EUDR compliance is not just a legal obligation – it’s a strategic opportunity to build trust, demonstrate ESG leadership, and secure access to the EU market. With enforcement deadlines approaching, we help companies act early and stay ahead. At eudr.co, we turn complexity into clarity and risk into resilience, enabling your business to comply with confidence.
Conclusion
The EU Deforestation Regulation represents a significant turning point in how companies approach global supply chains, particularly those connected to land use and deforestation risks. By requiring products to be deforestation-free, legally produced, and geolocated to the plot of origin, EUDR promotes environmental accountability and raises the baseline for ethical trade.
For professionals and decision-makers, this is more than a compliance challenge. It is an opportunity to strengthen due diligence systems, adopt digital traceability tools, and embed sustainability into operational strategy. With deadlines approaching in 2025 and 2026, companies must act early not only to maintain EU market access but to future-proof their business through greater transparency, risk control, and resilience.
FAQ
1. What is the main objective of the EUDR?

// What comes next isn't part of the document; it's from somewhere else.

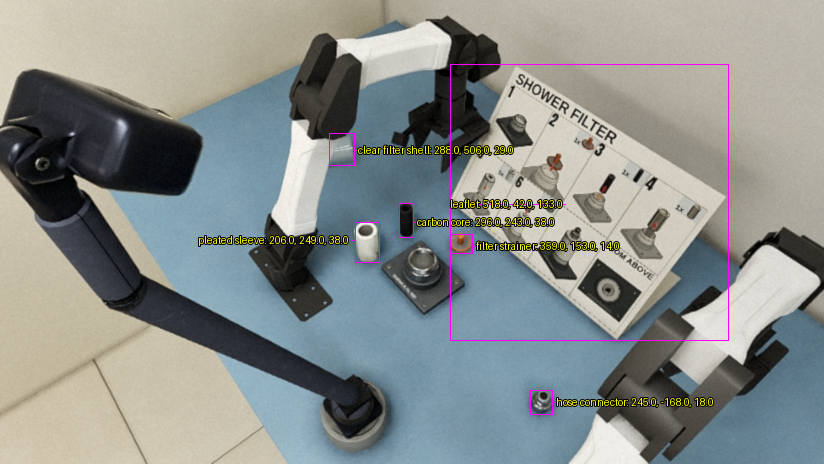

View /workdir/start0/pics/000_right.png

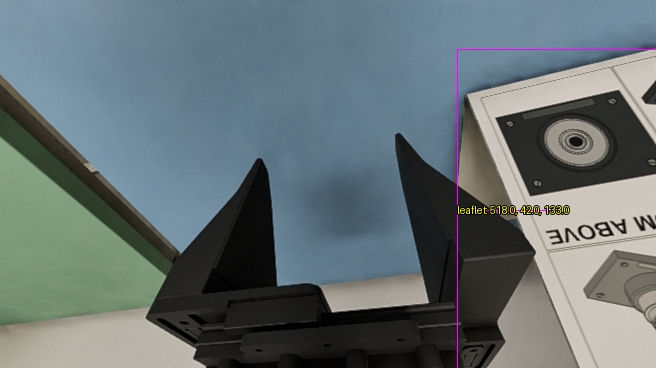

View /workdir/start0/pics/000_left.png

The primary goal of the EUDR is to prevent deforestation and forest degradation linked to products consumed within the EU. It requires businesses to prove that certain commodities are deforestation-free and legally sourced, helping reduce the EU’s environmental footprint.
2. Which products fall under the EUDR scope?
EUDR applies to seven high-risk commodities: cattle, cocoa, coffee, palm oil, soy, wood, and rubber. It also includes many derived products such as leather, chocolate, paper, furniture, and printed books. Coverage is determined by product classification and production date.
3. What does “deforestation-free” mean under the EUDR?
A product is considered deforestation-free if it was produced on land that was not deforested or degraded after 31 December 2020. This includes both illegal and legal deforestation, focusing on environmental impact rather than local legal definitions.
4. Who is responsible for ensuring compliance with the EUDR?
Operators – companies that place or export relevant products in the EU hold primary responsibility for compliance. Traders must also keep records and, if large enough, meet additional obligations. Suppliers outside the EU may need to provide data to support traceability.
5. How can companies prepare for the EUDR?
Preparation involves mapping supply chains, collecting geolocation data, evaluating risks, and implementing traceability tools. Companies must establish a due diligence system and submit compliance declarations before placing products on the market.
6. What are the penalties for non-compliance?
Penalties can include fines of up to 4% of EU turnover, confiscation of goods, and exclusion from public contracts. Authorities may also order product withdrawal or restrict future market access, depending on the severity of the violation.
7. Can small businesses benefit from simplified requirements?
Yes, small and micro-enterprises have a longer compliance deadline until 30.06.2026 and may face fewer reporting requirements. However, they are still expected to meet traceability and due diligence obligations in proportion to their size and role in the supply chain.